Ao final da atividade também lancei um desafio, agora para os participantes. Eles sabiam que a enferma possuía arterosclerose e o procedimento indicado era a cirurgia, pois o quadro já estava avançado. No entanto, a paciente se recusava a ser operada porque sua vizinha morrera da mesma forma. O dilema ético foi lançado: como seguir com o caso? Operar ou não?
A reação frente à provocação foi a melhor possível. Todos ficaram discutindo o que eles fariam diante de uma situação assim. Nesse momento, eles já tinham perdido totalmente o receio de expressar suas opiniões.
O mais importante foi perceber que os alunos entenderam o papel deles como médicos nessa simulação. Eles compreenderam o lado humano do paciente, a importância da empatia; e que essa iniciativa deve partir do profissional da saúde. Quando assumem o papel de uma equipe que busca a solução de um caso, além de treinarem os conceitos de física, química e biologia, eles treinam como aplicar questões complexas de cunho psicológico: como indagar o paciente, como lidar com a família do doente e ainda como tomar decisões éticas.
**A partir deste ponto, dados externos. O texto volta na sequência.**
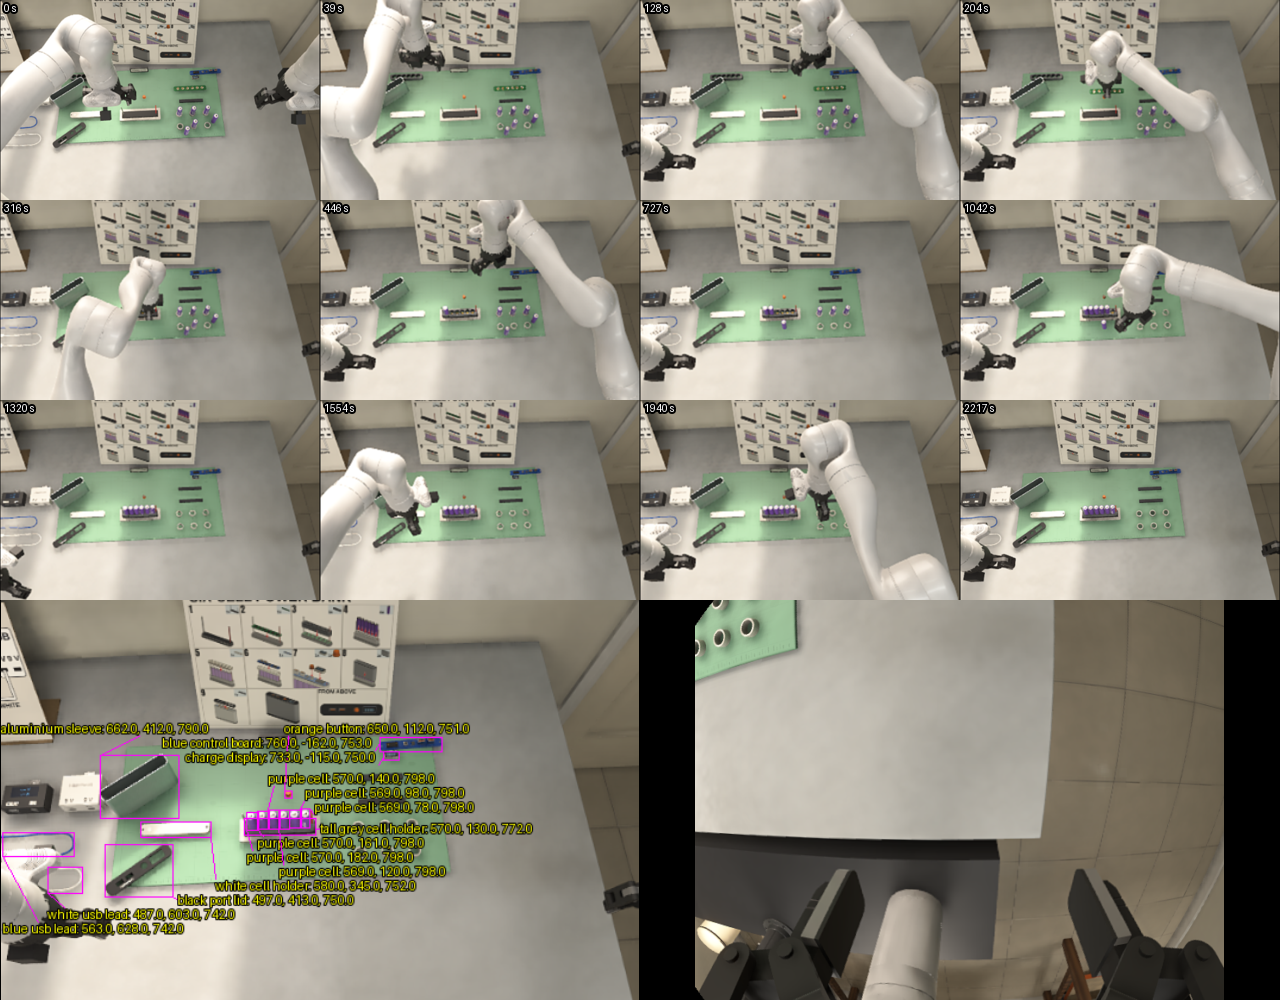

Ao longo do processo foi claro o interesse dos estudantes em procurar as soluções, em saberem como os órgãos funcionam, em insistirem em novas perguntar para levar a descoberta de resolução dos casos. Eles perderam o medo de errar e isso é essencial no processo de aprendizagem.
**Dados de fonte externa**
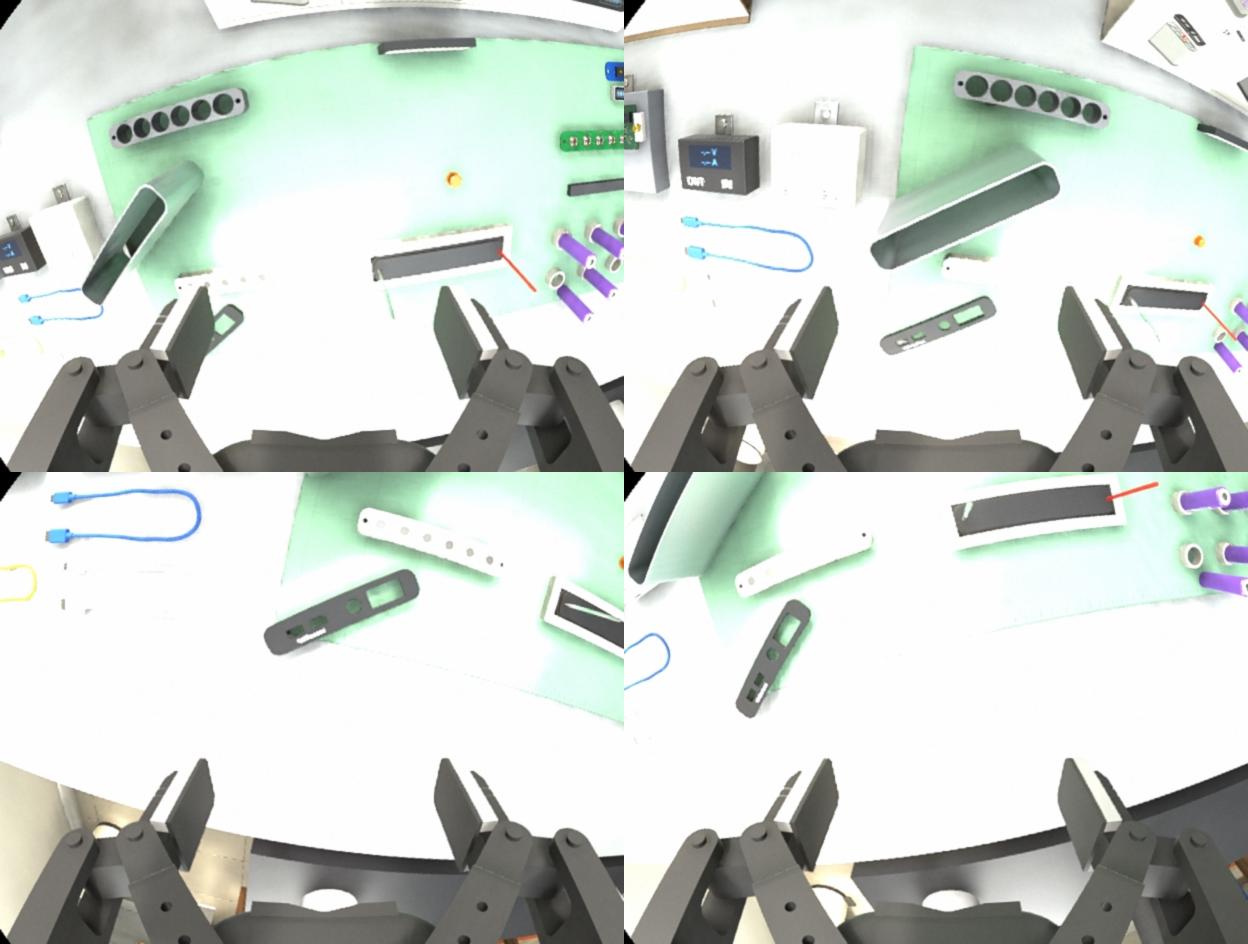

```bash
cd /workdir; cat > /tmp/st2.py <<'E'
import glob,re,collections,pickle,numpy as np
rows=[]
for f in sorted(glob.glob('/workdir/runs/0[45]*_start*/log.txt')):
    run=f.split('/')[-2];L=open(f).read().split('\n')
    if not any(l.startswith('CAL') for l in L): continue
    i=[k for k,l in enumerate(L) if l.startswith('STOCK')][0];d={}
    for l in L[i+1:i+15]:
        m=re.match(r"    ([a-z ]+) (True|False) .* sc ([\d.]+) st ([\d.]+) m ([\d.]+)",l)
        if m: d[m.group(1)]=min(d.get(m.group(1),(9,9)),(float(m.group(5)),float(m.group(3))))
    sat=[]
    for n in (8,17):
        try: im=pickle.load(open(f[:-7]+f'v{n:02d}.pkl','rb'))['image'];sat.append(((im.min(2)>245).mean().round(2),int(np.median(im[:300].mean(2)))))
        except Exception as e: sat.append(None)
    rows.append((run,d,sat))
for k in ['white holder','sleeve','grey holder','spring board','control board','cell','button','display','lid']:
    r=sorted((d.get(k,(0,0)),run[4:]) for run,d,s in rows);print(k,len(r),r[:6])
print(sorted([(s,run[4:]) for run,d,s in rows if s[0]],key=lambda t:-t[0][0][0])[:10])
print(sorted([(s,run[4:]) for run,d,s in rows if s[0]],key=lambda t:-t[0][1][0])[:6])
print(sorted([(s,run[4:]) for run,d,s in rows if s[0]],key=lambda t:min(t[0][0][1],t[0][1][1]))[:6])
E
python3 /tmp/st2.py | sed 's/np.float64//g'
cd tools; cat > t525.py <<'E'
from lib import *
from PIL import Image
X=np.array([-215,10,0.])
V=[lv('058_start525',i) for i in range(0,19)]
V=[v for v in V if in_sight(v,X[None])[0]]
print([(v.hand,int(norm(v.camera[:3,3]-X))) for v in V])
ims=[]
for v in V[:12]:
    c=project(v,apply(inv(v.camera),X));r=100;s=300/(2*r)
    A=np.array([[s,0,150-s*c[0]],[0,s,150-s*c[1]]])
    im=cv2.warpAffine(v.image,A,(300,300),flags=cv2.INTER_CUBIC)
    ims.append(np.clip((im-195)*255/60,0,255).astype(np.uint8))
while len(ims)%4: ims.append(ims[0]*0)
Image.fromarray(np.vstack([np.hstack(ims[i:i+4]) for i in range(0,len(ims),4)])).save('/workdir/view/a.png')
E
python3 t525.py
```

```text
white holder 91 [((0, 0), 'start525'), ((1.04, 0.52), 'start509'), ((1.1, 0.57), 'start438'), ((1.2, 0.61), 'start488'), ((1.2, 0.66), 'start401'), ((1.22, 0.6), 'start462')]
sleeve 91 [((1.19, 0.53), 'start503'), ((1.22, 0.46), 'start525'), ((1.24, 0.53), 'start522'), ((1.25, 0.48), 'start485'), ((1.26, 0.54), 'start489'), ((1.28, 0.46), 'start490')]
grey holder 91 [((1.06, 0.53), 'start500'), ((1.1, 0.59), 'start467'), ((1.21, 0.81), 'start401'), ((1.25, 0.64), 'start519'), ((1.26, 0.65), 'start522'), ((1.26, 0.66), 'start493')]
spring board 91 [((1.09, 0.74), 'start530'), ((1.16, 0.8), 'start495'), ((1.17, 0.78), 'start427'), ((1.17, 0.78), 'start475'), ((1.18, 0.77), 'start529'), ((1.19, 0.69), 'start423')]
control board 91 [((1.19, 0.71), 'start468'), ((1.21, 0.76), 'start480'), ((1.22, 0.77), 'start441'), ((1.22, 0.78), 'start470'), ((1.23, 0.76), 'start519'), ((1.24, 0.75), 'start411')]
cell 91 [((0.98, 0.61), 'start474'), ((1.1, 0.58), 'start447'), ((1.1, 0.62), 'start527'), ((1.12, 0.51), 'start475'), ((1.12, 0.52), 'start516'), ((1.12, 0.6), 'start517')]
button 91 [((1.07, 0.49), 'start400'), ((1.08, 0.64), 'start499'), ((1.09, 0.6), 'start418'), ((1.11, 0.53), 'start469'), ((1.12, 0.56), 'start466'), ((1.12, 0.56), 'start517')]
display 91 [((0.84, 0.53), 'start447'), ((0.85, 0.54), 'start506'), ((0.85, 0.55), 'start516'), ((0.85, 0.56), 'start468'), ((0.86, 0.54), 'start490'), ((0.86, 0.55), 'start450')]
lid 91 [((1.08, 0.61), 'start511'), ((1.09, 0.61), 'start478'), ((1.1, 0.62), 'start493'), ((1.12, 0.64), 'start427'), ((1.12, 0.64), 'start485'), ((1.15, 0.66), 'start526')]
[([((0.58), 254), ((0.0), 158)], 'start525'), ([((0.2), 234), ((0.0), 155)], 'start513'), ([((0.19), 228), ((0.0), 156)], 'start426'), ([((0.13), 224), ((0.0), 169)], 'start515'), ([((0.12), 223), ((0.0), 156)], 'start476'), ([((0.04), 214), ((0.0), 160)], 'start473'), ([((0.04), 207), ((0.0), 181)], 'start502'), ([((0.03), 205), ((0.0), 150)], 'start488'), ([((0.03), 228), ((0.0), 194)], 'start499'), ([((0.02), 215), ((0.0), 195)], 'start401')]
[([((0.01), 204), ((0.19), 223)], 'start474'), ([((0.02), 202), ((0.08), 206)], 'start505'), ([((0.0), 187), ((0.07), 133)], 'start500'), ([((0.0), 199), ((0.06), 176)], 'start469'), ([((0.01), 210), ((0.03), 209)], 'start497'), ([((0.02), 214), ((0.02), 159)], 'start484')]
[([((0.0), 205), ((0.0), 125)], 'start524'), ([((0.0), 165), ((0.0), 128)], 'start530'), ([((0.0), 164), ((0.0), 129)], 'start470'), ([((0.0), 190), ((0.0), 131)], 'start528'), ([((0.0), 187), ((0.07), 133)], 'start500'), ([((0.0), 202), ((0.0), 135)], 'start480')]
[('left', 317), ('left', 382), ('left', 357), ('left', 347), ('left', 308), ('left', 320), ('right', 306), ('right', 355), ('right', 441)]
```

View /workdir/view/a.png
Inclusive, a discussão sobre operar ou não a paciente se postergou até depois do final da aula, mostrando que eles se sensibilizaram e se engajaram bastante com o tema. Além do mais, nosso encontro se deu em um sábado de manhã, reuniu cerca de vinte estudantes para uma disciplina extracurricular que é a única do colégio sem obrigatoriedade de presença ou formas de avaliação.
Sinto-me satisfeito em observar que os objetivos do projeto foram cumpridos. Os estudantes do Ensino Médio frequentam as aulas e aprofundam conceitos, impulsionam seu desempenho em outras disciplinas; são ativos na obtenção do conhecimento – conectado com o seu mundo de séries em formato de investigação.
Eles ainda compreenderam que não basta só o conhecimento teórico, a prática possui outras camadas de complexidade. O atendimento humano e cunhado em princípios éticos é um dever e responsabilidade na medicina e em qualquer carreira que porventura sigam durante suas vidas.